No CrossRef data available.
Published online by Cambridge University Press: 16 December 2024
Despite dietary guidance in over 90 countries and resources like the UK’s Eatwell guide, most individuals do not adhere to or achieve dietary aims(1,2). Specifically in the UK, population intakes of free sugars remain above the <5% recommendation, at around ∼10% of total energy intakes(3).
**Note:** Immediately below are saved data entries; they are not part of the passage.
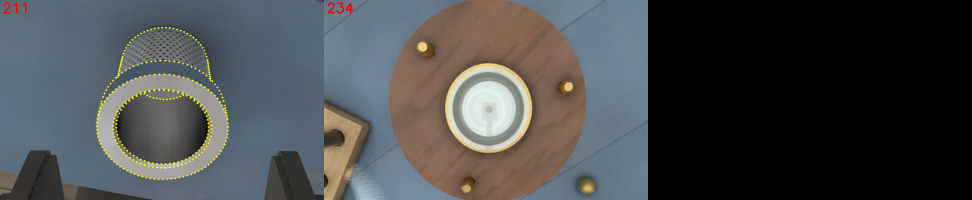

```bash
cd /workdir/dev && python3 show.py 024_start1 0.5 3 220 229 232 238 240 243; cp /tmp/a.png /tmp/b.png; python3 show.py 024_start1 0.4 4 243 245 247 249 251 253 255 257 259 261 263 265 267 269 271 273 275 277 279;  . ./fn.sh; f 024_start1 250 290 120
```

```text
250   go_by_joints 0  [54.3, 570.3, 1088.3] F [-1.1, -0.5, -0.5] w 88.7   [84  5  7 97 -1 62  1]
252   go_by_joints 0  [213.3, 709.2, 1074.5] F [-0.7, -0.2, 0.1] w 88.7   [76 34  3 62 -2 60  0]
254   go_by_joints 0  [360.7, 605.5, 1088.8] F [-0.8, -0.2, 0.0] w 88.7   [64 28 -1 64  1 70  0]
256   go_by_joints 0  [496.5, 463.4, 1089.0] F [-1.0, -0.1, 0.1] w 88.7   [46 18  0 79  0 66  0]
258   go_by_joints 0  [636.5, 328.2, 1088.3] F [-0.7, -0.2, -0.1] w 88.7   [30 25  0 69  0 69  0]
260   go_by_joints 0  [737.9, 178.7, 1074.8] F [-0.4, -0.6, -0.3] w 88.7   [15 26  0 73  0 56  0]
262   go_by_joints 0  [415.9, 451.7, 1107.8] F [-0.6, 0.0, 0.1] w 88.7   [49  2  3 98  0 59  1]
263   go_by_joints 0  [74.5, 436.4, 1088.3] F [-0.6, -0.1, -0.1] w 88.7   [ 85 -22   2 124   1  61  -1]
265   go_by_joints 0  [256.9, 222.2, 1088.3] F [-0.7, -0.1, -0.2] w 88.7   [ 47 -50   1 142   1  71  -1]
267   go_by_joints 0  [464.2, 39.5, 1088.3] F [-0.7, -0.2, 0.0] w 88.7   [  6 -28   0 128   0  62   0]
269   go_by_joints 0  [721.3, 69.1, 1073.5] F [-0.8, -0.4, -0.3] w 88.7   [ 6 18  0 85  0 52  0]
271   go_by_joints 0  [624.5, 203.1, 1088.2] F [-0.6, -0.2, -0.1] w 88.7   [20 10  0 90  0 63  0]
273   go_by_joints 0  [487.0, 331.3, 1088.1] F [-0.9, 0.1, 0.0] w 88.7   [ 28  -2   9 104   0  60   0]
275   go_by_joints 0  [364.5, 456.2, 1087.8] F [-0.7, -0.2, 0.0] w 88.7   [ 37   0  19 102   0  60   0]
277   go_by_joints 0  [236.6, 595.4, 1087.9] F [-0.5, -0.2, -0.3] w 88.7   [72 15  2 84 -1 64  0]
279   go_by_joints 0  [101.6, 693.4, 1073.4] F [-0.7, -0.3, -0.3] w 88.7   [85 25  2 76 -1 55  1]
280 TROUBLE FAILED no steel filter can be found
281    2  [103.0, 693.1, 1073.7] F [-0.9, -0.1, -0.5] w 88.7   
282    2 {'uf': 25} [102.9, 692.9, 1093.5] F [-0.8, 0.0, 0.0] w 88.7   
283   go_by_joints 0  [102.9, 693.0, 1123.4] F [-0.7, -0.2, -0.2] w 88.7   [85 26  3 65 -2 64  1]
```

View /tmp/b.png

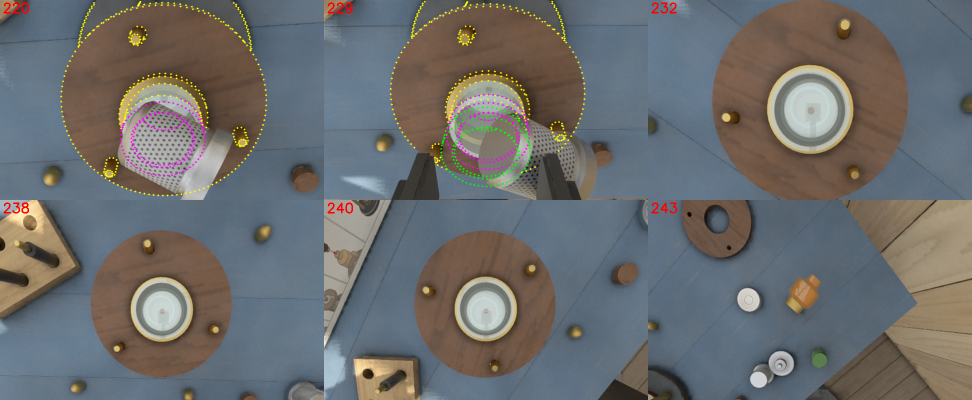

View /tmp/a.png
To improve adherence to messages such as ‘reducing free sugars’, it may be helpful to identify barriers and facilitators to adherence whilst individuals attempt to modify their dietary patterns.
Participants were randomly selected from a randomised controlled trial investigating the effects of three different types of advice to reduce free sugars vs control on reducing free sugar intakes(4). A semi-structured interview explored barriers and facilitators to dietary adherence. Covariate adaptive randomisation ensured equal interviews at all timepoints across the 12-week study period and from participants in each trial arm. Data were analysed using framework analysis(5).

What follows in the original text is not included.